その場に座り込んだ。コンクリートの地面が、今では恐ろしく思えた。
「な、なあ戒、右手、大丈夫か?」
私は右手を見た。明らかに骨折していて、動かすのが辛い。内出血もひどく、擦り傷まである。
私は首を振った。
「だよな……」
美奈は私の右手を支えた。
自然と、再び涙が浮かんだ。情けない。
「しょうがねーって。戒のせいじゃねーよ。コンサイバーって化け物なんだぜ。
生きてるだけでいいじゃんか」
「だけど」
「戒らしくねーぜ!」
私は下向きな自分の目線に気付いた。久しい敗北という感覚に私は自分自身すらも見失っていたのだ。
「確かに冴が死んじまったのは私も悔しいし、なんか、アレだぜ。戒だって同じ気持ちなのは分かってる。っていうかむしろ、戒の方が悔しいよな」
私の友人は言葉を探すように腕を組んだ。やがて見つかった彼女は、納得したように明るく言葉を続けた。
「戒が悔しがるのはいつも一瞬だけなんだぜ。気付いたら戒はいつも通り、ううん、いつもより強くなってそこにいたんだ。だからいつまでもメソメソしてんじゃねー」
どこかしら照れてはいないだろうか、美奈は。
「だ、だからまあ、今の戒は今までより強いってことだよ! 次会った時、あんな奴なんかに負けねーって。それに冴の奴も、絶対悔しがってねーよ。ああ、もうなに言ってんだワタシ」
私が仄かに浮かべた微笑に気付いた美奈もまた、照れ笑いを浮かべた。
それから十分程度の間隔を得て休憩を終え、私は立ち上がった。
多分、あの男はロングコートの女に殺されているだろう。だから対峙することはもうない。直感だ。
「帰ろう。カラオケはまた今度にして」
帰り道の途中にある交差点で美奈と別れた。
励まされはしたが、やはり友の死は忘れられない。帰り道の話題に冴の話は出なかったが、美奈も心の中では悲しんでいるはずだ。

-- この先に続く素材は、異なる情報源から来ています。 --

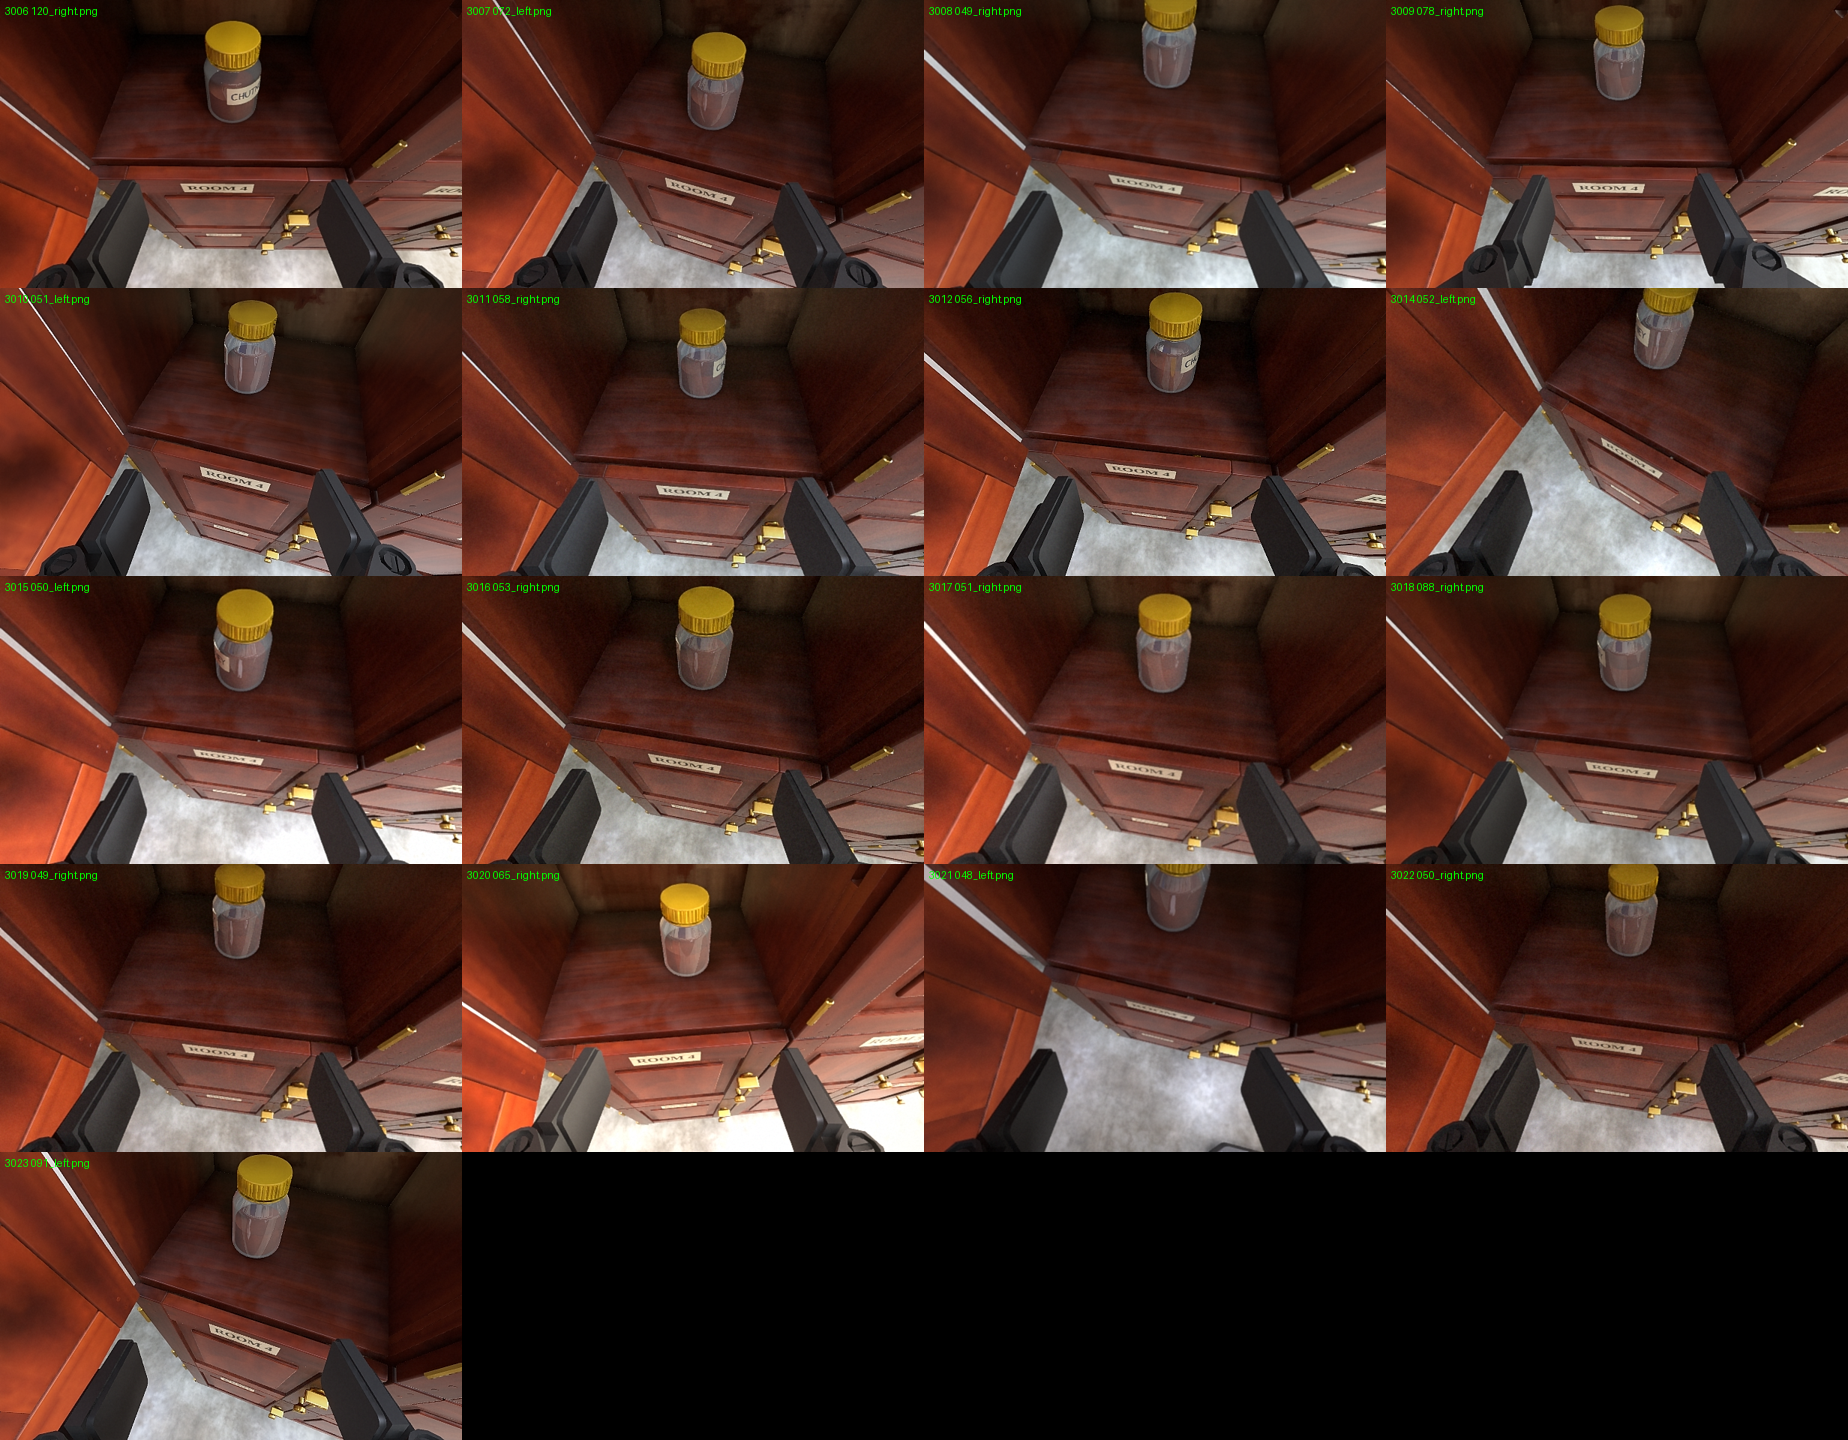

冴はその名前の通り冴えない友人であったが、気が利いて私をよく喜ばせてくれた奴だ。少し美奈に対して嫌気をさしている所もあったが、それは彼女の気まぐれさによるもので、普段は二人とも仲が良かった。
友人の死の涙を惜しむ必要はないのに、私は哀愁を感じただけであった。
実感がないのだ。今もまだ、美奈と冴が話しを交えながら帰っている様子が思い浮かんでしまう。
早く忘れてやることが、彼女にとっても私達にとっても最良の絶交だった。
家に着いた私はどことなく安心感を覚える。片開きの玄関を開けると、見慣れない靴が二足置いてあった。
客人のようだが。私はスマートフォンに映し出された時計を見た。午後六時半。
居間からは母と、同年代くらいの女性の声が聞こえた。更に私と同年代の若い男の声もだ。しかもどこかで聞いたことがある。
「ただいま。誰かいる――」
私は居間の扉を開けると同時に、言葉を失った。
「おかえりなさい、戒。お客さんと、臨時のお客さんが二人よ」
「やっほう。お邪魔しちゃった」
「先ほどは助かりました、戒さん!」
ロングコートの女と、公園で襲われそうになっていた男子生徒の姿があり、二人とも律儀に正座していた。